Fig. 1: This early LCD (with inventor George Heilmeier) may look primitive, but it was a revelation back in the 1960s.

George Heilmeier and associates at RCA unveiled that first LCD back in 1968. They knew they were onto something big, but could anyone have dreamed that 40 years later, more than 100 million LCD-based televisions would ship in one year? (See our Honors and Awards profiles in this issue for more about the sales history for LCDs.) Or that LCDs would form the basis of products ranging from calculators to watches to oven timers to smartphones to computers to televisions? Even now, with OLEDs and e-paper cutting into LCD’s dominance a bit, any one of us probably has at least a dozen and possibly a hundred LCD-based devices in our home. SID has flourished along with the LCD – our society, founded in 1962 back when the cathode ray tube (CRT) was the dominant display technology, has been greatly shaped by the ascendance of liquid-crystal displays.

To honor the LCD and those who made it possible, the Society for Information Display is holding a 50th anniversary LCD Celebration on Tuesday, May 22, at Display Week in Los Angeles.

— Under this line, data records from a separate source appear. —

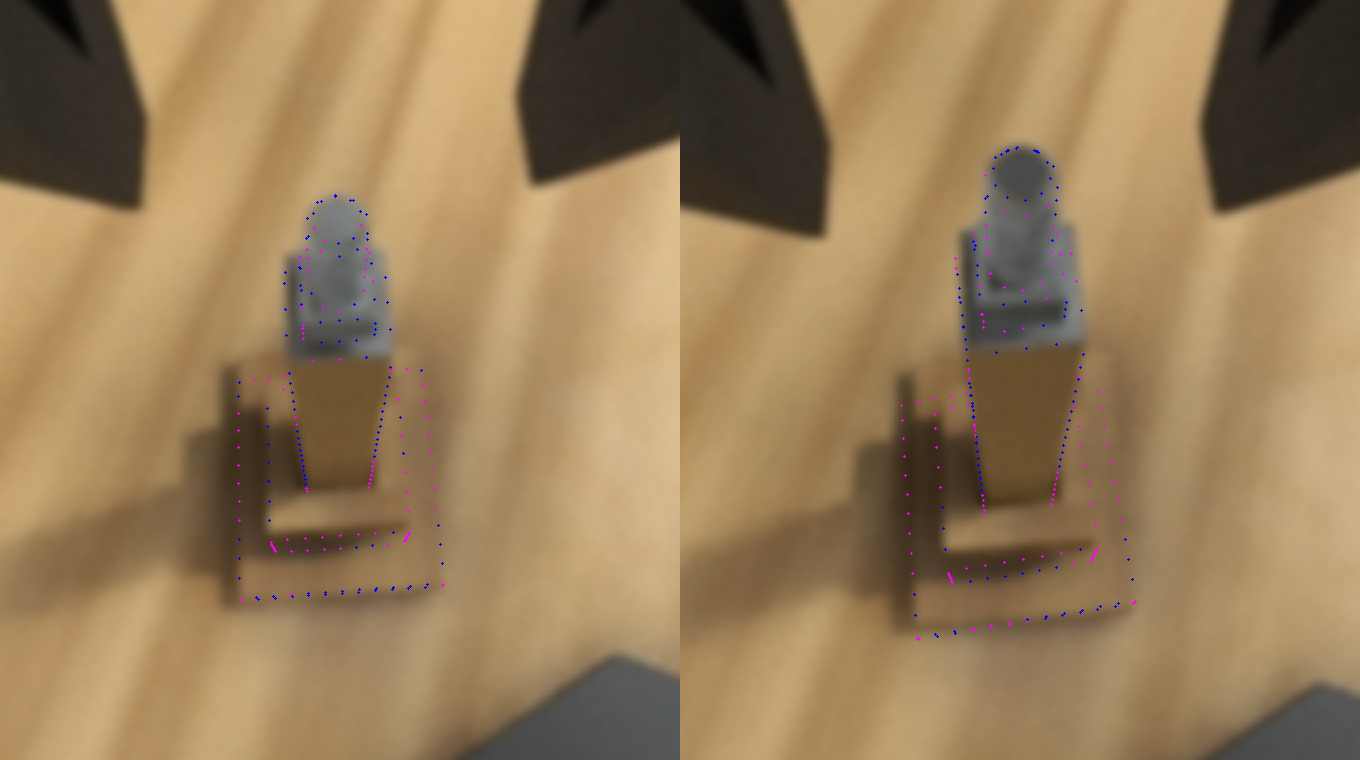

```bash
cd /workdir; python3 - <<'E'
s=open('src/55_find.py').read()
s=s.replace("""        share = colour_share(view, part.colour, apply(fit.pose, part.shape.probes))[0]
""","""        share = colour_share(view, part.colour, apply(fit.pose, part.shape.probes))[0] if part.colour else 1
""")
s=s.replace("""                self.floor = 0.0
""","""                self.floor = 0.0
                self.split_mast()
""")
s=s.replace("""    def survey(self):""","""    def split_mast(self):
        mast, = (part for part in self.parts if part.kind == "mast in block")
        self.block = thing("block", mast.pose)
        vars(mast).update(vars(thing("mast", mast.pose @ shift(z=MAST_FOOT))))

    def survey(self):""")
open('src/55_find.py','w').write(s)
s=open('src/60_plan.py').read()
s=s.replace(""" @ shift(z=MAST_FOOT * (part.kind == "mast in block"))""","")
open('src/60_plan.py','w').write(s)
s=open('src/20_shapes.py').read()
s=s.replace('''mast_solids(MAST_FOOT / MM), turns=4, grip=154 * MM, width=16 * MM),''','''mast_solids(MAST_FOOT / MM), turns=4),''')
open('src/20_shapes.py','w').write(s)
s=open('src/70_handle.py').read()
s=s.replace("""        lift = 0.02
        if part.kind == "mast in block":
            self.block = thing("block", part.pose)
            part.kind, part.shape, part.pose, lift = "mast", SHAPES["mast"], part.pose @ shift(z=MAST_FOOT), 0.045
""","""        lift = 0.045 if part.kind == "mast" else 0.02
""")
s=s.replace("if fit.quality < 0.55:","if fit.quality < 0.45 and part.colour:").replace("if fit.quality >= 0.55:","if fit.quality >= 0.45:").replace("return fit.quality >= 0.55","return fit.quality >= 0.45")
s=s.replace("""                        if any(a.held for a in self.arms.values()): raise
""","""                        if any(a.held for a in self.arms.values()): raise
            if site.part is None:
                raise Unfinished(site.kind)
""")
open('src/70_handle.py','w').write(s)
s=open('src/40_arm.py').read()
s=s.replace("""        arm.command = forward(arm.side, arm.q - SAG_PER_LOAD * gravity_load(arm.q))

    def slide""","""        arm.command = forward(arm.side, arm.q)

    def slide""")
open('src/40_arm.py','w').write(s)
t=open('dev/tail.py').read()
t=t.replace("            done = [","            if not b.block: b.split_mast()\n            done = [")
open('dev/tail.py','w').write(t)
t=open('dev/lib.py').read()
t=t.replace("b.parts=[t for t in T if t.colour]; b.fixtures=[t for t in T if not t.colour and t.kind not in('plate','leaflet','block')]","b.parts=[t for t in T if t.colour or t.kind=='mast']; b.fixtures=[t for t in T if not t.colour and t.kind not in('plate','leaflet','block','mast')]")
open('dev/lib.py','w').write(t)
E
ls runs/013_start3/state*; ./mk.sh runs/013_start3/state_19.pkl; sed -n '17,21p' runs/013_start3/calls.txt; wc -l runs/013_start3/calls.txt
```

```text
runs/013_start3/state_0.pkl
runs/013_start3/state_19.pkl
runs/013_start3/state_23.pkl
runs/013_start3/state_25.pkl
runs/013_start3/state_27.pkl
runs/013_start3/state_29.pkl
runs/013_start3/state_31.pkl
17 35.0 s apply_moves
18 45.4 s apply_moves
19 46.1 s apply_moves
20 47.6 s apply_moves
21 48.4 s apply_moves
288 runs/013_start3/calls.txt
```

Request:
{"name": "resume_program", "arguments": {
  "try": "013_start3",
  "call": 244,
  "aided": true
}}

The celebration will feature a roster of LCD luminaries who have played pivotal roles in this technology. According to Erica Montbach of Kent Displays, spokesperson for the event along with Linghui Rao of Microsoft, the presenters will talk about how the industry got to where it is today and describe some of the key innovations made along the way. The speakers and topics are:

•  Martin Schadt, MS High-Tech Consulting: “From Dynamic Scattering to Field-Effect Liquid-Crystal Displays”
•  Fang-Chen Luo, Adviser for AU Optronics and co-inventor (with Peter Brody) of the active-matrix LCD: “Development of TFT LCDs”
•  Kouji Suzuki, former CTO of Toshiba Corp.: “Development of a-Si TFT-LCD and Low temperature p-Si TFT-LCD”
•  Kenji Okamoto: “Technical Innovation of Wide-Viewing-Angle LCD”
•  Injae Chung, former CTO of LG Display: “LG Display Opened New Era of Large-Sized LCDs with State-of-the-Art Technologies”
•  Jun Souk, former CTO of Samsung Display: “The First 40-in. LCD TV Prototype in 2001: The Initiation of Large-Sized LCD TVs”
•  Mark Verrall, senior VP, research & development at Merck: “The (R)evolution of Liquid Crystals”
•  Terry Scheffer, LCD consultant and co-inventor of super-twisted-nematic liquid crystals: “The STN Story”
•  J. William Doane, co-founder and senior advisor to Kent Displays, Inc., and co-inventor of polymer-dispersed liquid-crystal systems: “PDLCs: Development and Display Applications”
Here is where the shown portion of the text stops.